I love these. Been a fan of minimal bash stuff. Here's a proof of concept for a intra-cluster load balancer in 40 lines of bash done during a hackathon I organized to promote distributed infra with Docker, Mesos, etc. about a decade ago https://github.com/cell-os/metal-cell/blob/master/discovery/...
I likely lost it, but I had a redundand and distributed reverse SSH tunnel based colo-to-cloud transfer tool.
Shell Fu and others have good collections of these https://www.shell-fu.org/
The fact how simple it is to re-implement a large part of Docker because all it fundamentally is a bit of glue code to the kernel is the biggest problem Docker-the-company faced and still faces.
Where Docker adds real value is not (just) Docker Hub but Docker for Windows and Mac. The integrations offer a vastly superior experience than messing around with VirtualBox and Vagrant by hand (been there, done that) to achieve running Docker on one's development machine.
I like when repos say "not implemented yet" or "to-do" or "working on" and the last commit was years ago. Makes me feel better about not going back to my to-dos I drop through my code. (Not meaning to throw shade on this author, just finding it comforting)
Surprised no one's mentioned lazydocker as a great alternative for Docker Desktop (on Linux/macOS/Windows) [1].
It's a fairly full-featured Terminal UI that has the benefit of running over ssh:
I wonder why Bocker makes the frontpage so often. Is Docker still that controversial even in 2024? Why people don't recognize that it actually brought something useful (mainly, software distribution and easy of "run everywhere") to the table?
A brother from another mother: https://bastillebsd.org/ Bastille manages jails using shell with many of the same constructs you'd find in docker. I like it over other jail management software in BSD because it has so few dependencies.
> Because most distributions do not ship a new enough version of util-linux you will probably need to grab the sources from here and compile it yourself.
Careful. The default installation prefix is /usr/bin, and the install will happily clobber your mount command with one that requires a library that doesn't exist. Then next time you boot, the kernel will mount the file system read-only.
While not good for daily driving, this gives you an idea on what docker is and how it works.
On Linux, docker is basically fancy chroot.
Fun fact: docker started as bash, then moved to python before settling on golang.
Also, in a 2013 docker meetup, someone wrote a docker clone in bash.
People want to learn! Hopefully things like this help them.
Two years ago I gave a presentation on how docker works under the hood.

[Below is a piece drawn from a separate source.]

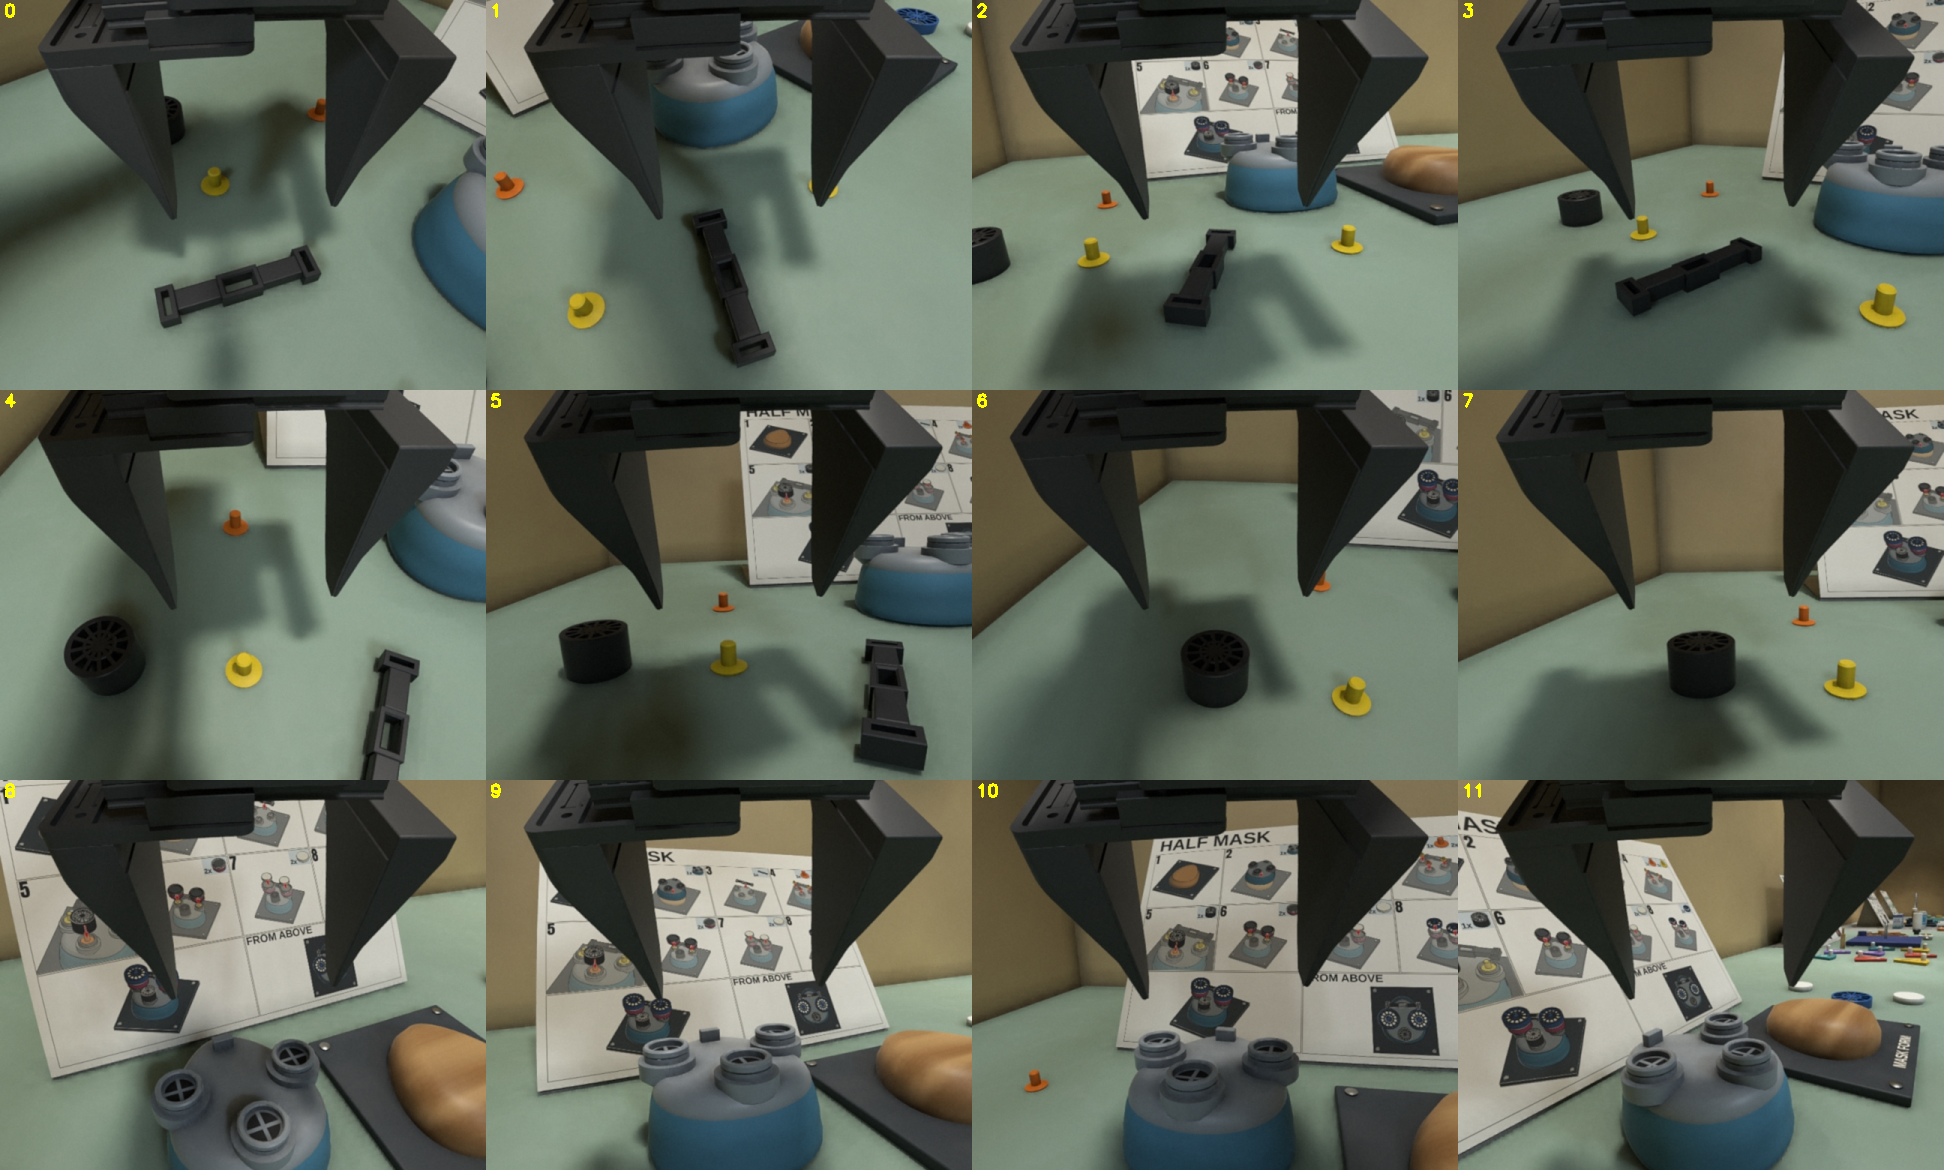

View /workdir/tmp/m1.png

After trying to understand docker, moby and containerd and how they interact I was so happy to find Bocker. Pretty much show how it can be done while showing enough of the magic moves that docker itself is actually doing. Bocker is cups&balls with clear plastic cups by Penn and Teller for docker.
If the author happens to see this: the link to your homepage on GitHub is broken - drop the "www."
This was written in 2015, I think we can get this down to 69 lines or less in brainfuck
Practicality aside, there seems to be a lot we can learn from the implementation.
Isn’t this how Docker started?
Does it require root access to the machine I have a user account on?
I am looking for a bash script that can pull docker images (via curl) and run them via chroot.
I don't need a seperate network nor process isolation.
Is there any Docker alternative on Mac that can utilize the MPS device in a container? ML stuff is many times slower in a container on my Mac than running outside
Makes me wonder why docker still didn't make it to the ubuntu/debian repositories. Would be such an easy net benefit
Very interesting. With how standard containerization has become, we sorely need an FOSS solution
[dead]
Is the original docker just a script? Have they not added anything to the container story themselves?
I did something (slightly) similar via proot, called Bag [1], which I must have not described as a docker alternative: It has nothing to do with cgroups, and the cli deviates from that of docker's.
The backstory: To bypass internet censorship and deep packet inspection, I had written a proxy chain solution masquerading itself as plain html traffic. I needed it constantly running everywhere I went, but I didn't want to port it to a native android app. I wanted to run it through termux and at the time termux had no jdk/jre. Proot could spawn a archlinux env and there indeed was a jdk available.
The arch env within termux turned out to be generally more suitable for all tasks. Creating and destroying ephemeral envs with different setups and prooting into them to just run a single command is easily automated with a script; I named it bag.sh, a drastically smaller form of a shipping container.
Funny bag.sh also has a roadmap/todo in there untouched for 5 years! It's written on mobile screen hence mostly formatted to 40 columns lines to fit on the display without scrolling.